The research also warned that all classical public-key crypto systems should be replaced with counterparts that are secure against quantum attacks. The idea conveyed here is that an upcoming quantum computer or quantum attack algorithm could easily solve the encryption keys using brute computational force.
Bitcoin, the world’s leading cryptocurrency and blockchain, could also inevitably fall if it were attacked by these future quantum computers.
Current cryptographic algorithms, like those used in Bitcoin, rely on mathematical problems that are computationally infeasible for classical computers to solve within a reasonable time frame. However, quantum computers, with their immense processing power, could potentially break these algorithms.
While at present there is no practical quantum computer capable of such a task, governments and scientific institutions around the world have been anticipating Q-day. Sala, however, alluded to such concerns, saying such an event may not be imminent.

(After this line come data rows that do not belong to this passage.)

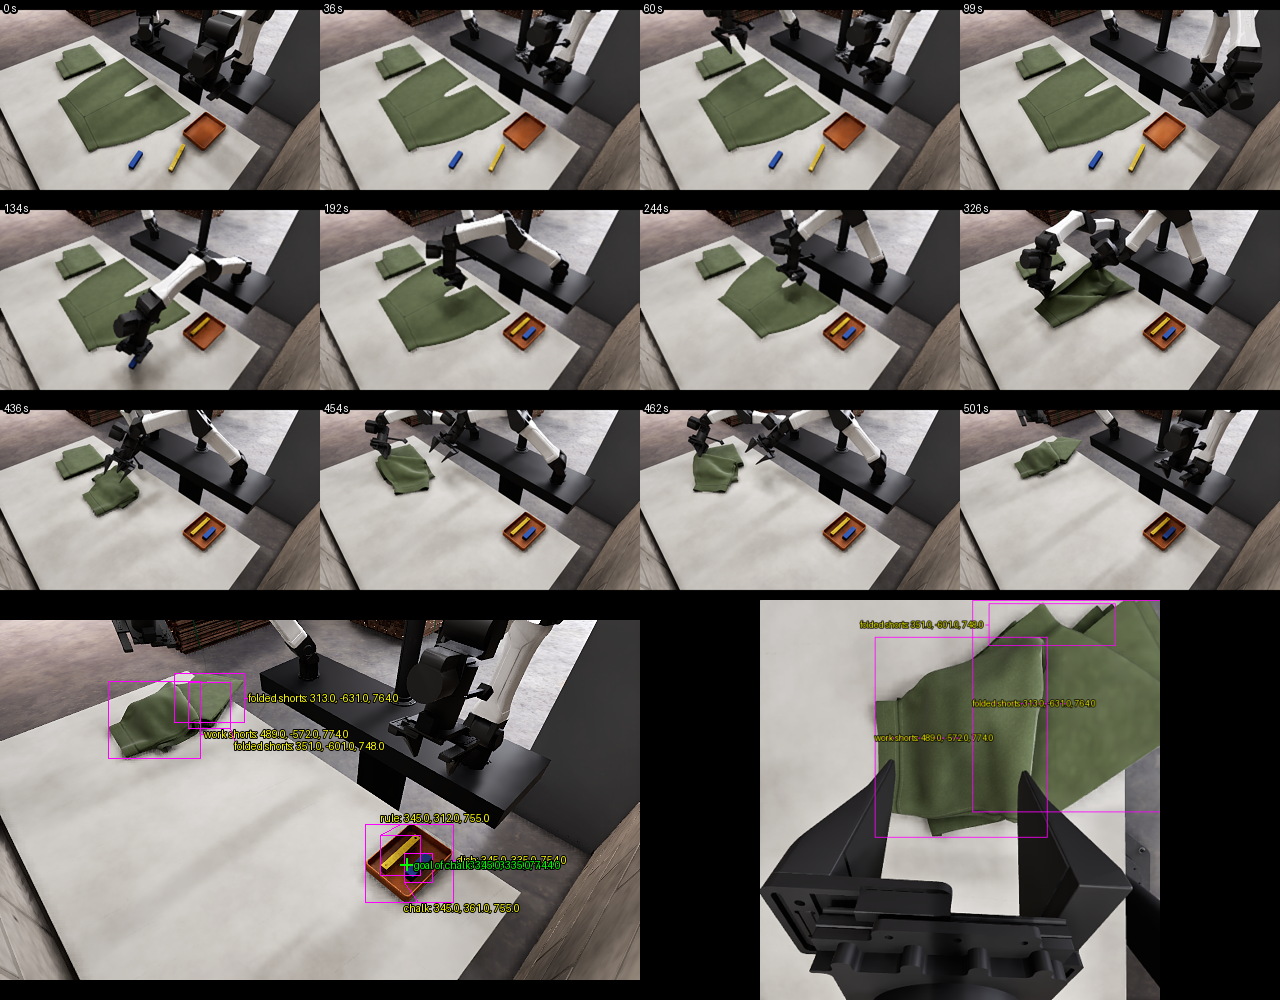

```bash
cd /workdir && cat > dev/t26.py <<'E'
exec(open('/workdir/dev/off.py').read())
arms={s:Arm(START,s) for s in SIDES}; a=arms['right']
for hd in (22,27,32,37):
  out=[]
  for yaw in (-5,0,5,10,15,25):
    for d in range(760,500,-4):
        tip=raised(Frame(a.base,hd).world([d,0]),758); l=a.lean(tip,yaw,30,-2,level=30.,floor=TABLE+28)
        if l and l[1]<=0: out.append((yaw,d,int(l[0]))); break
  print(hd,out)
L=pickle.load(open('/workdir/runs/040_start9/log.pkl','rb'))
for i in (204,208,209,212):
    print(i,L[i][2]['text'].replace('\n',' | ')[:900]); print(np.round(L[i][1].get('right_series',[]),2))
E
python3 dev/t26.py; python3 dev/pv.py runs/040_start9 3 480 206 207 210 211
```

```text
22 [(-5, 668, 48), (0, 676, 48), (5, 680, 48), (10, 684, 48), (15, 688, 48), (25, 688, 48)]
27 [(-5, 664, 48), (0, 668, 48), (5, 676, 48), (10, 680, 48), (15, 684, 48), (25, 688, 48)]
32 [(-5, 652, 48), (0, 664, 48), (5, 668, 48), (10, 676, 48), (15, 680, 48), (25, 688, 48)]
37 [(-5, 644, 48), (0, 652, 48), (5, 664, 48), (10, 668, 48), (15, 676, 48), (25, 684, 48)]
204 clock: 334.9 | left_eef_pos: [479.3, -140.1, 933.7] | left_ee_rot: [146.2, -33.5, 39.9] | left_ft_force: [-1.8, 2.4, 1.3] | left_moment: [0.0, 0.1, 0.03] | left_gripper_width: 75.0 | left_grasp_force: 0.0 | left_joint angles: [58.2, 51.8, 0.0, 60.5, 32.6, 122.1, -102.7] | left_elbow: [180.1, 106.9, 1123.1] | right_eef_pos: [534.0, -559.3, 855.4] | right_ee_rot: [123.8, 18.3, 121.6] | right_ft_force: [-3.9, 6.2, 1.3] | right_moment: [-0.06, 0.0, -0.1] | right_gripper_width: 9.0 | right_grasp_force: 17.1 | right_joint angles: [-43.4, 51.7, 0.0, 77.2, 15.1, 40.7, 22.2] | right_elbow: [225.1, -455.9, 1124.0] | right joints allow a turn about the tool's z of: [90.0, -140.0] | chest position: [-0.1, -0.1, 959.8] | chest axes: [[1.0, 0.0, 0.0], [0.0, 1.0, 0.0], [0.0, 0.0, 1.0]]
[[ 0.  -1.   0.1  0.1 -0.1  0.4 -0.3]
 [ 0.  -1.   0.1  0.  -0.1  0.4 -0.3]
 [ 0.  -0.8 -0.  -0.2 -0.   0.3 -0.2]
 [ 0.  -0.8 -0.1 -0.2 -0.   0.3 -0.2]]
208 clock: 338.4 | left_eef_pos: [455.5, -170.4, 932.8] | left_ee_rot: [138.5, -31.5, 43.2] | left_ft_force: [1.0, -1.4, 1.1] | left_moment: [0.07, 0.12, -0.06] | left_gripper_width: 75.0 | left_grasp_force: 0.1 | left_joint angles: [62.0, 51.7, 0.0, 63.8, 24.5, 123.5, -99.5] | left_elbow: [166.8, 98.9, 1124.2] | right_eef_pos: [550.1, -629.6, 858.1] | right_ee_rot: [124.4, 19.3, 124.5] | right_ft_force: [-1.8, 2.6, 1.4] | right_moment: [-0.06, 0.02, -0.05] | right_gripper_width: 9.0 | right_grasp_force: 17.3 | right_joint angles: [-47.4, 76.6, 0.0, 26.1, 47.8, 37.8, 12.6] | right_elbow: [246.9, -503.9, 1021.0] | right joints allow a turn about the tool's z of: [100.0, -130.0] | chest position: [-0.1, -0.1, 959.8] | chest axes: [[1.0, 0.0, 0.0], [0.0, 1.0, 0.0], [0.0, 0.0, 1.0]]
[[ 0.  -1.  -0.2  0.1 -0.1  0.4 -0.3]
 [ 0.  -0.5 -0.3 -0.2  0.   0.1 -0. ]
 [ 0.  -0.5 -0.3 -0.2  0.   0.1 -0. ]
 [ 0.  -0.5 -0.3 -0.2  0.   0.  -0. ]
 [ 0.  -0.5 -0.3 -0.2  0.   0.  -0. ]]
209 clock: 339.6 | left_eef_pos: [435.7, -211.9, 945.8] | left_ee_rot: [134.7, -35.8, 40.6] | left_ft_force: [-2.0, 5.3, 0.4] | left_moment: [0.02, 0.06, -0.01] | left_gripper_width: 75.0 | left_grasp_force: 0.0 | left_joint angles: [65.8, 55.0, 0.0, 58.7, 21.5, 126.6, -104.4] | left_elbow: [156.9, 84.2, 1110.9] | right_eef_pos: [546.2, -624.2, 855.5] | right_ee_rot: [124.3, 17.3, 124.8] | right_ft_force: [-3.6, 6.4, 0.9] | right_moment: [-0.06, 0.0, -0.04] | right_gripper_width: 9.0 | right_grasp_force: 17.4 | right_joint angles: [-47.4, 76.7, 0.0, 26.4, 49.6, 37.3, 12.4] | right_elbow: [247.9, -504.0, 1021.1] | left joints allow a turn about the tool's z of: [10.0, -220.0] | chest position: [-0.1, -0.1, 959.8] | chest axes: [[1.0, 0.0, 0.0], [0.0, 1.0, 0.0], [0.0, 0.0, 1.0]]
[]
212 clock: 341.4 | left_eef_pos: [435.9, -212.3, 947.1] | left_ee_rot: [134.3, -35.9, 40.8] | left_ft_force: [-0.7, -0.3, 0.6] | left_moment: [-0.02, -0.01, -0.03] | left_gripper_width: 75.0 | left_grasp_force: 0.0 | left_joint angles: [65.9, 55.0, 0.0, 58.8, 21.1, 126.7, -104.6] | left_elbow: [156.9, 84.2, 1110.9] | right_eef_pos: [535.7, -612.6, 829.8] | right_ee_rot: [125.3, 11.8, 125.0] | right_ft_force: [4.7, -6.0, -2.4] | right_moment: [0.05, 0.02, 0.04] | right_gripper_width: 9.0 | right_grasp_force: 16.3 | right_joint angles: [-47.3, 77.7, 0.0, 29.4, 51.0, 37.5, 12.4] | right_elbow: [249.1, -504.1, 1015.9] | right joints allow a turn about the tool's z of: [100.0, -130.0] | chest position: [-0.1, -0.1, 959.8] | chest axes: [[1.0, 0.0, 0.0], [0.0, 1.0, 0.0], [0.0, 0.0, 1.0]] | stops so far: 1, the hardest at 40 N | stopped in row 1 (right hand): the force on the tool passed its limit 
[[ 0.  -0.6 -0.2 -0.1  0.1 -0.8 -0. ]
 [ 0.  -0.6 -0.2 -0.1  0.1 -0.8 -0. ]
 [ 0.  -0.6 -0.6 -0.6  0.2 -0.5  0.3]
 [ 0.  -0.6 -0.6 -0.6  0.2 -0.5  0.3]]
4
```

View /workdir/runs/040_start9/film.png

He also discussed the technical challenges, such as higher computational demands and larger data quantities for secure transactions. Yet, Sala remained enthusiastic about the ongoing research to improve these implementations for practical usage.
Sala commended international collaboration initiatives, including the standardization process of the National Institute of Standards and Technology (NIST) of the United States, which advances the development of quantum-resistant cryptographic standards.
He stated that the collaborative method might ensure that new schemes are rigorously evaluated across the community, thereby improving their reliability and security.
Sala also advised incorporating current cryptography methods into traditional academic courses for education, with a focus on the sector’s developing issues.
“The probability of quantum threats materializing may not be imminent,” Sala stated. “But it is significant enough to warrant proactive measures.”